The honest recommendation: go hybrid.

OpenClaw supports multi-model routing, which means you can send 80% of your tasks to the local model and route the hard stuff to a cloud API. File management? Local. Discord responses? Local. Complex coding task? Route to Opus.

This is the setup I actually use. Check our multi-model routing tutorial for the full walkthrough — but the short version is you define routing rules in your OpenClaw config, and the framework picks the right model for each task automatically.

models:
  default: ollama/qwen3.5:27b
  coding: anthropic/claude-opus-4
  routing:
    - match: "write code|refactor|debug"
      model: coding
    - match: "*"
      model: default

Now you get the best of both worlds: $0 for the bulk of your workload, and cloud quality when it matters.

The Bottom Line

Local AI agents aren't a compromise anymore — they're a deliberate choice.
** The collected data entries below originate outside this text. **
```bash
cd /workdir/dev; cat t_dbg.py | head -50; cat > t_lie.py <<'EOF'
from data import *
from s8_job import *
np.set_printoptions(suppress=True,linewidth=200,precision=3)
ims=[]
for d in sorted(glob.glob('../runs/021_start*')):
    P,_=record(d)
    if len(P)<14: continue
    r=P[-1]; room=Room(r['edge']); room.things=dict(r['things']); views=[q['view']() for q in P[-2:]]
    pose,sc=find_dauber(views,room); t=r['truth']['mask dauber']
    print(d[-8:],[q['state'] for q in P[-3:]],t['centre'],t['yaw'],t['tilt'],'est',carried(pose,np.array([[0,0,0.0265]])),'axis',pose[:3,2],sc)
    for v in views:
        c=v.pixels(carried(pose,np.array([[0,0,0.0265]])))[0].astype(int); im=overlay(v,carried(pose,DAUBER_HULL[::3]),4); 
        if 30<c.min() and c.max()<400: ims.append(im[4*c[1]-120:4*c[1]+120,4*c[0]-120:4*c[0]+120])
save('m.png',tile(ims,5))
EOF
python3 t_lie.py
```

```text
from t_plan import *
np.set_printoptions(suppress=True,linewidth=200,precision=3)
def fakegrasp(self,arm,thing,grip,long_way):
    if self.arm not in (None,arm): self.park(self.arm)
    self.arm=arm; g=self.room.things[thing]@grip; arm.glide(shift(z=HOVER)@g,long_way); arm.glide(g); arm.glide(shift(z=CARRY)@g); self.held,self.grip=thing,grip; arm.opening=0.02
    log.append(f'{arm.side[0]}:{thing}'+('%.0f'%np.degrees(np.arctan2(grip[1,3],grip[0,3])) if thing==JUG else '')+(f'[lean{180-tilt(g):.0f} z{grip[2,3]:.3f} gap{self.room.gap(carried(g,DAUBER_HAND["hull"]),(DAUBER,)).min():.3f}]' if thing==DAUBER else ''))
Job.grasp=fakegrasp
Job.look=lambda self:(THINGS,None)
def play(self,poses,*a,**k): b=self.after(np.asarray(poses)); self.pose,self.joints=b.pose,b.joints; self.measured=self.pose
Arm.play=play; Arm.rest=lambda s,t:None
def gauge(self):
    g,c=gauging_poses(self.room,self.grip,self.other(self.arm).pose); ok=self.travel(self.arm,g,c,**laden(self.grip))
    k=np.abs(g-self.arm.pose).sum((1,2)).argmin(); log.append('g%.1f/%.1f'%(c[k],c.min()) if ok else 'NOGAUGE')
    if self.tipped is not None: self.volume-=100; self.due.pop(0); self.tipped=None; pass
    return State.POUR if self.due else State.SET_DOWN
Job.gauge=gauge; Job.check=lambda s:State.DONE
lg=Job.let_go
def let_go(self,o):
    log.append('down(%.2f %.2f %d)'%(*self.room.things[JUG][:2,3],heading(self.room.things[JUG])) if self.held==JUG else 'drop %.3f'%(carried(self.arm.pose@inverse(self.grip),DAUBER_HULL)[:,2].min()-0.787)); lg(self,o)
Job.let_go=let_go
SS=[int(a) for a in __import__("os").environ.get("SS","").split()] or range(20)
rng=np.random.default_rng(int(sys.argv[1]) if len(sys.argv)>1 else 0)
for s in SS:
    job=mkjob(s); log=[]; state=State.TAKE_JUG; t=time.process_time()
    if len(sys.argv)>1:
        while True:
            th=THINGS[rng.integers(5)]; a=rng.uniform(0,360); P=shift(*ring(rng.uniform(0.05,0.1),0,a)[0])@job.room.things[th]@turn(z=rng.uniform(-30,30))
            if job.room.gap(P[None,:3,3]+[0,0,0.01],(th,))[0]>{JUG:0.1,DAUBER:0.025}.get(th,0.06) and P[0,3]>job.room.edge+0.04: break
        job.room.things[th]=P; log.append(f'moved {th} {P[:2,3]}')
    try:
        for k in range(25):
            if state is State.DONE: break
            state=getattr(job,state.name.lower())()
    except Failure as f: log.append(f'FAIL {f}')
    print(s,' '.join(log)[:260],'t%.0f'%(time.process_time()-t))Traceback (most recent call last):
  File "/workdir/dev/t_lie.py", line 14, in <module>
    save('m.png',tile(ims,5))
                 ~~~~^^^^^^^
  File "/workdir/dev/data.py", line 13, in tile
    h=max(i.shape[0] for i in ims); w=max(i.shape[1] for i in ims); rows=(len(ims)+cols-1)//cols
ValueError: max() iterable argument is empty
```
A choice for privacy, since zero tokens leave your machine. A choice for cost, since you stop paying the cloud tax. And increasingly, a choice for quality, since models like Qwen 3.5 27B handle the vast majority of agentic tasks without embarrassing themselves.

The agent framework wars are settling down, and the winners are the ones that treat local inference as a first-class citizen. OpenClaw's native Ollama support means you're not fighting compatibility layers — you're just building.

The setup takes 15 minutes. The monthly savings start immediately. And the next time someone tells you that you need a cloud API for a real AI agent, you can show them the one running on your laptop that just managed their files, searched the web, and responded on Discord — without sending a single byte to anyone's server.

Your tokens. Your hardware. Your agent.

Install Ollama. Pull Qwen 3.5. Run openclaw onboard. Welcome to the post-cloud era.